Robert Mart, product manager at Teledyne LeCroy, focused on his company’s support for CAN/CAN FD, FlexRay, MOST, and BroadR-Reach protocols and triggering and decoding capabilities of the company’s oscilloscopes. “Most serial triggers work with digital inputs or the EXT input for the clock line to save analog channels for signal lines,” he said. “Each serial trigger provides features peculiar to a given protocol to deliver the highest possible performance. For example, the CAN, CAN FD, and FlexRay triggers permit conditional ID/address triggering.

As for serial decode, Mart said, “Our color-coded transparent overlays make it easy to distinguish between various portions of each protocol. Unlike competitive solutions, the decoded information and waveform are correlated directly on the display rather than the decoded data being in one area of the display and the waveform in a separate area. The decode overlay will automatically adjust to longer or shorter acquisitions to show you just what you need to know. All decoders let you search through long records using a variety of criteria or data values. ‘Pattern Search’ automatically creates a zoom trace of the waveform and displays the selected location. Meanwhile, an interactive table summarizes results. Touch a message in the table and you’ll automatically get a zoom trace of it.”

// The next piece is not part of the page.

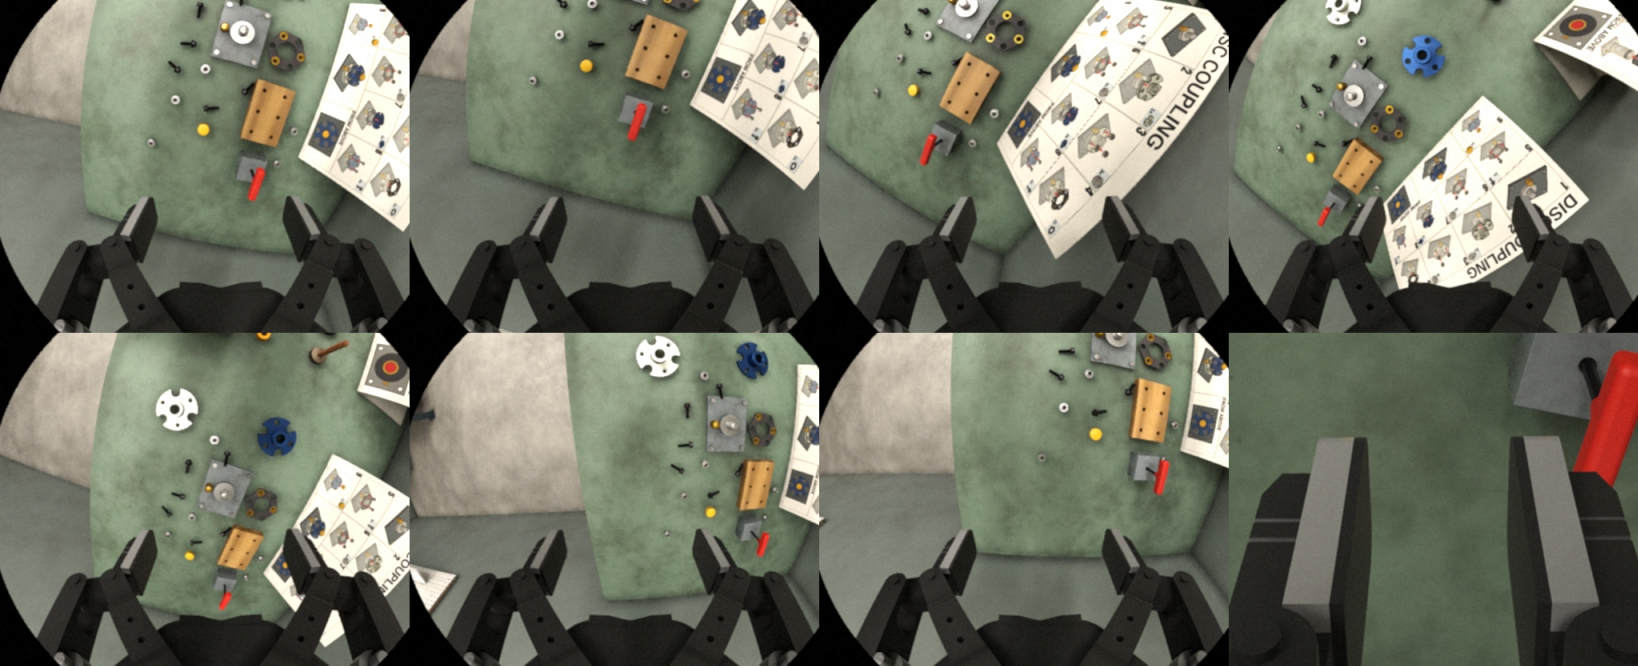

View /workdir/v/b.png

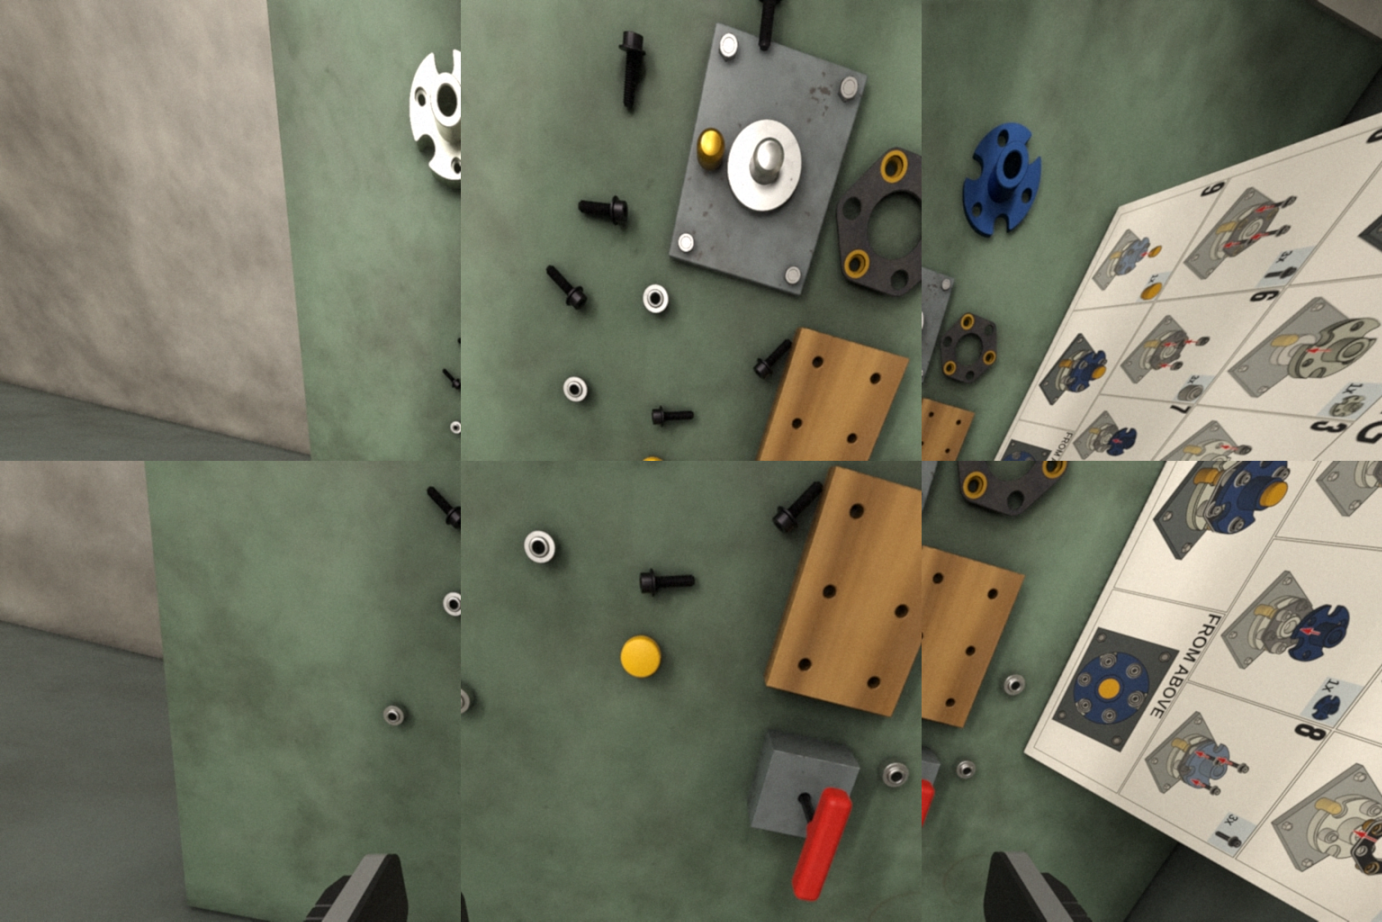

Teledyne LeCroy also offers measurement and graphing capabilities. “Automated timing measurements let you use a serial trigger to isolate a specific message and then measure a cause-effect timing relationship with a subsequent analog signal or vice-versa,” Mart said. “Options include comparing a serial message to an analog signal, analog signal to serial message, or serial message to serial message. Also, digital data can be extracted from specific locations in the serial stream using the ‘Message to Value’ measurement parameter as though it had been probed directly, effectively acting as a serial-data DAC.” Also available are bus status measurements, automatic generation of statistical data and histograms, and conditional filtering. Finally, the company offers eye-diagram capabilities with which eye diagrams can be combined with masks and mask-failure indicators.

Chris Martinez, strategic planning manager at Tektronix, elaborated on his company’s offerings, saying, “Products are used extensively in the development phase, including characterization, debug, and compliance.” They find use across the automotive ecosystem starting with the silicon providers and moving on to tier I/tier II device (for example, ECU) manufacturers, and on to the OEMs for system-level development and integration. In addition, he said, Tektronix products are used by test houses as a part of system and compliance testing.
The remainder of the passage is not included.